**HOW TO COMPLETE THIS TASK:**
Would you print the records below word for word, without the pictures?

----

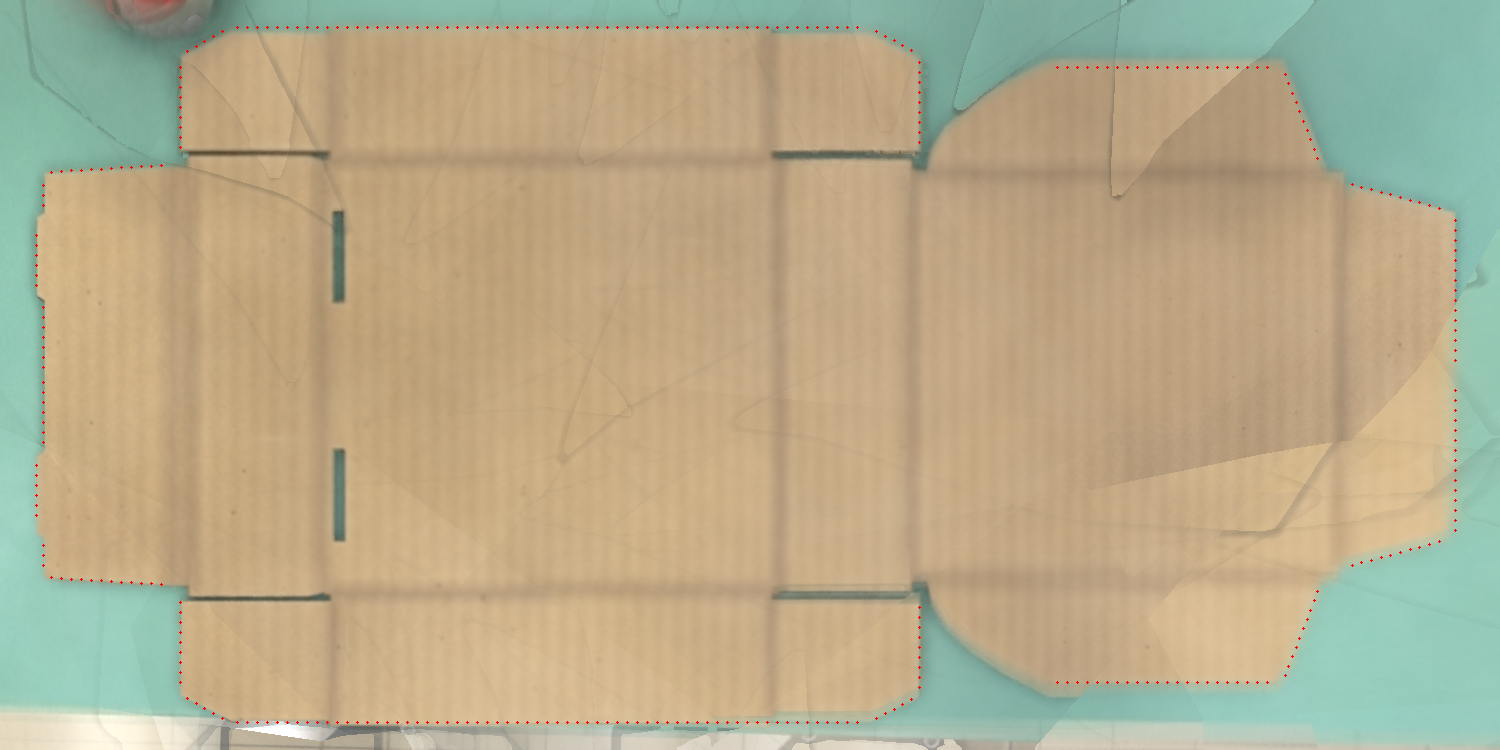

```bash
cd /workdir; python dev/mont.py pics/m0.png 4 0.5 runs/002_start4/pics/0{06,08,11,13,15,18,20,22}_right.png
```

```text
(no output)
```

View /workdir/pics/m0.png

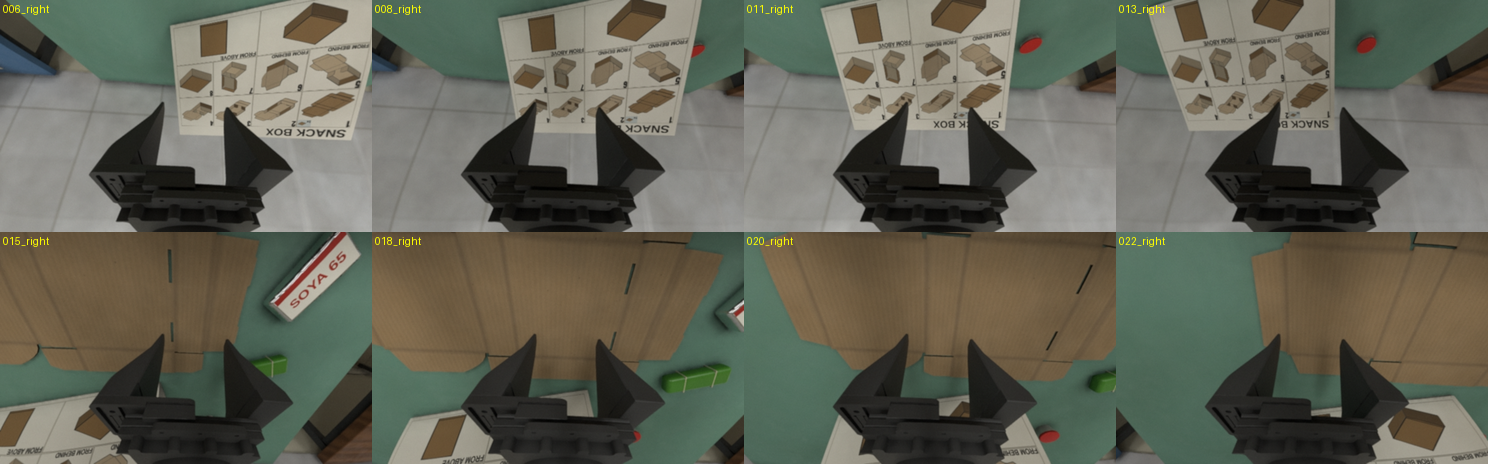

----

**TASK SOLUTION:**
```bash
cd /workdir; python dev/mont.py pics/m0.png 4 0.5 runs/002_start4/pics/0{06,08,11,13,15,18,20,22}_right.png
```

```text
(no output)
```

View /workdir/pics/m0.png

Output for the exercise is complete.